Przez lata istniały agencje konsularne na Flores, São Jorge i Terceirze. W kwietniu 1899 r. konsulat został przeniesiony do Ponta Delgada, a agencja konsularna pozostała w Horta, według ambasady USA.

"Jest to mały konsulat i zawsze taki był (...). Jednak Azory i Azorczycy zajmują ważne miejsce w amerykańskiej historii, a historie i relacje w archiwach konsulatu zapewniają intrygujące spojrzenie na wkład amerykańskich dyplomatów, którzy służyli tutaj podczas ważnych wydarzeń historycznych" - dodaje.

Konsul Stanów Zjednoczonych na Azorach, Margaret C. Campbell, rozpoczęła pracę 1 lipca 2022 roku. Według Times, zamknięcie konsulatu jest zgodne z planami miliardera Elona Muska, którego prezydent Donald Trump umieścił na czele Biura Efektywności Rządu(DOGE), aby drastycznie zmniejszyć wydatki rządowe.

Plan zakłada zamknięcie departamentów i programów oraz masowe zwalnianie pracowników federalnych.

Środki te pojawiają się w czasie, gdy Chiny już prześcignęły Stany Zjednoczone pod względem liczby misji dyplomatycznych na całym świecie, z 274 w porównaniu z 271, podaje The New York Times, powołując się na badanie przeprowadzone przez Lowy Institute.

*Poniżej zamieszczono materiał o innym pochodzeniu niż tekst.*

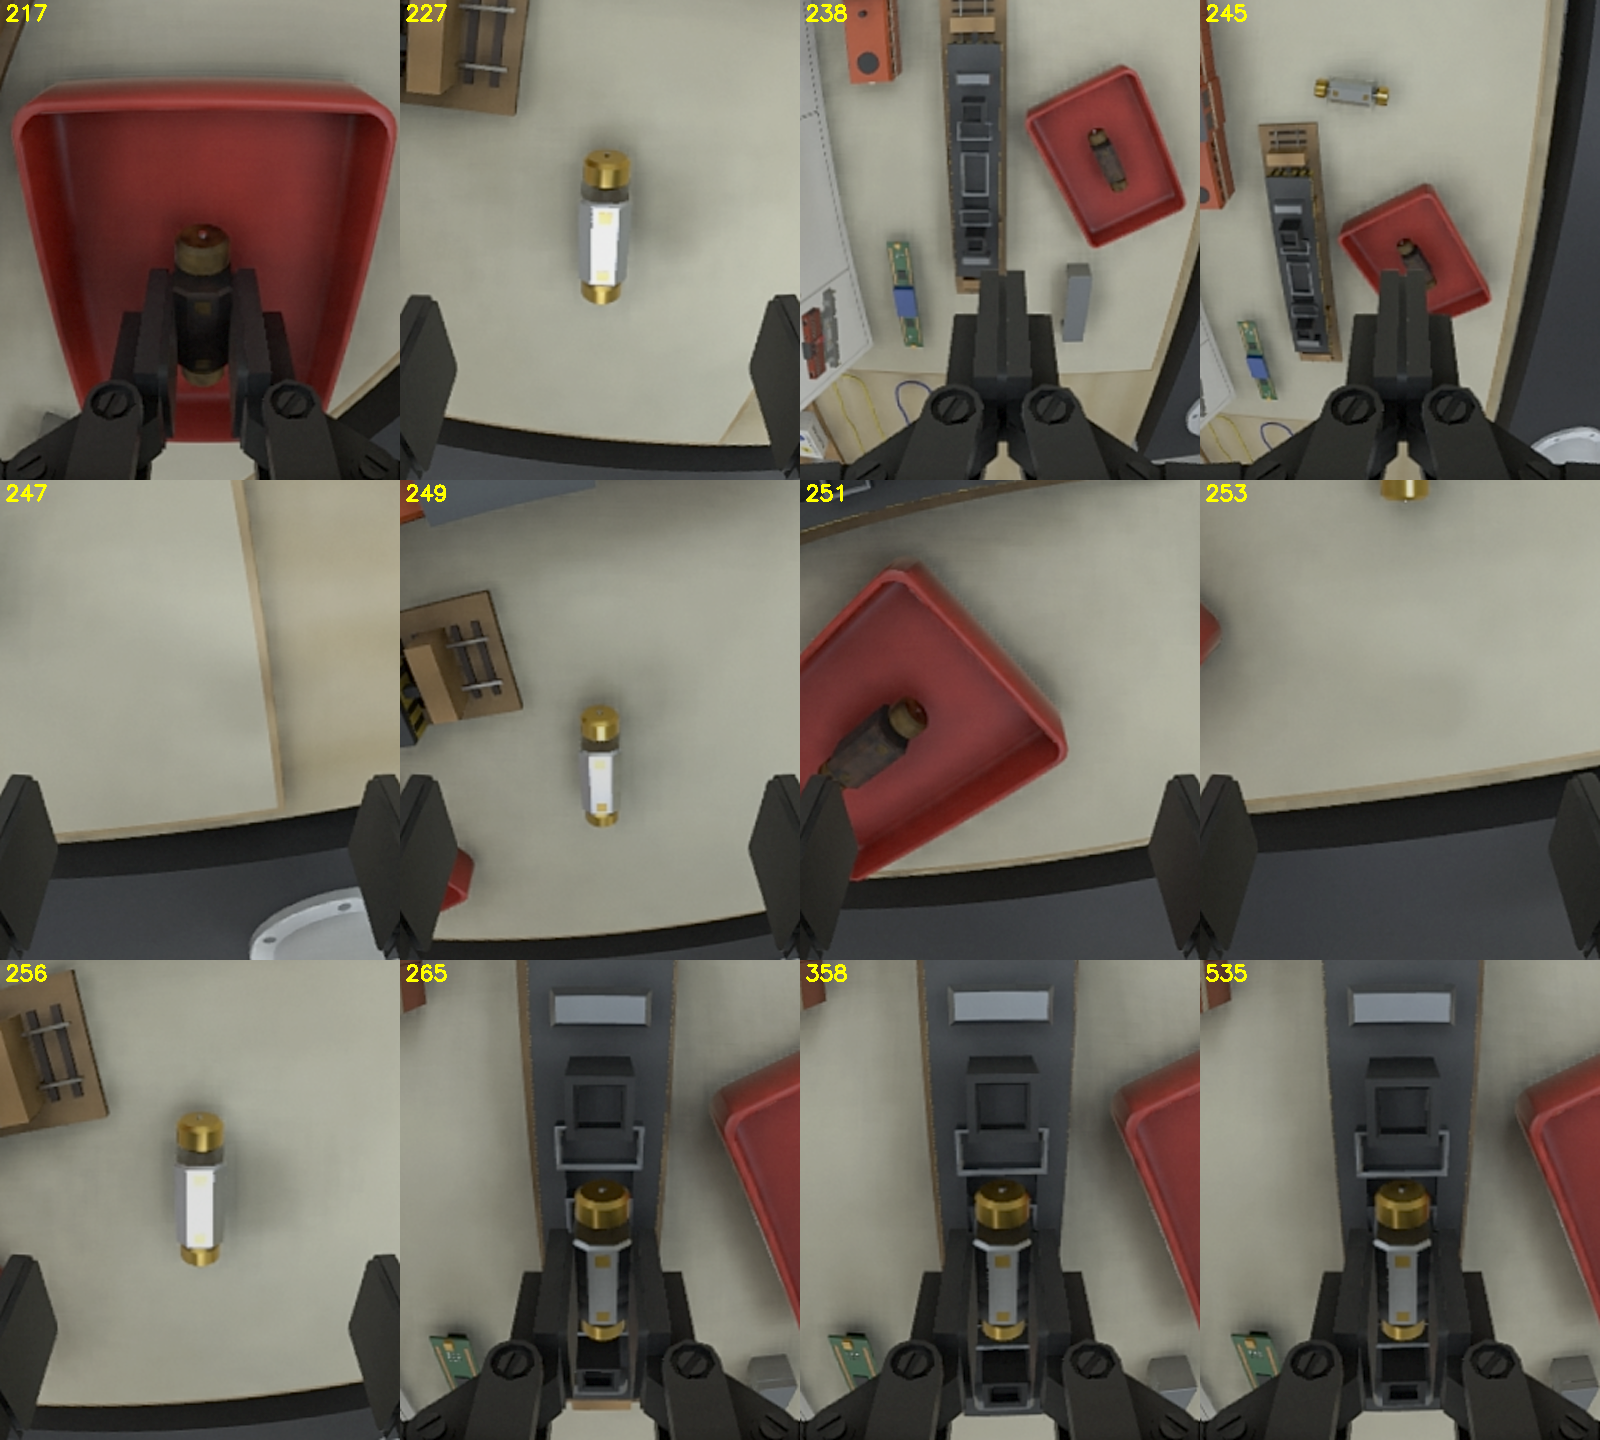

Urzędy konsularne zajmują się sprawami administracyjnymi, takimi jak wydawanie wiz obcokrajowcom i wspieranie obywateli USA za granicą.

Pierwszego dnia urzędowania sekretarz stanu USA Marco Rubio ostrzegł pracowników, że w departamencie nastąpią "zmiany", ale obiecał, że nie będą one "destrukcyjne".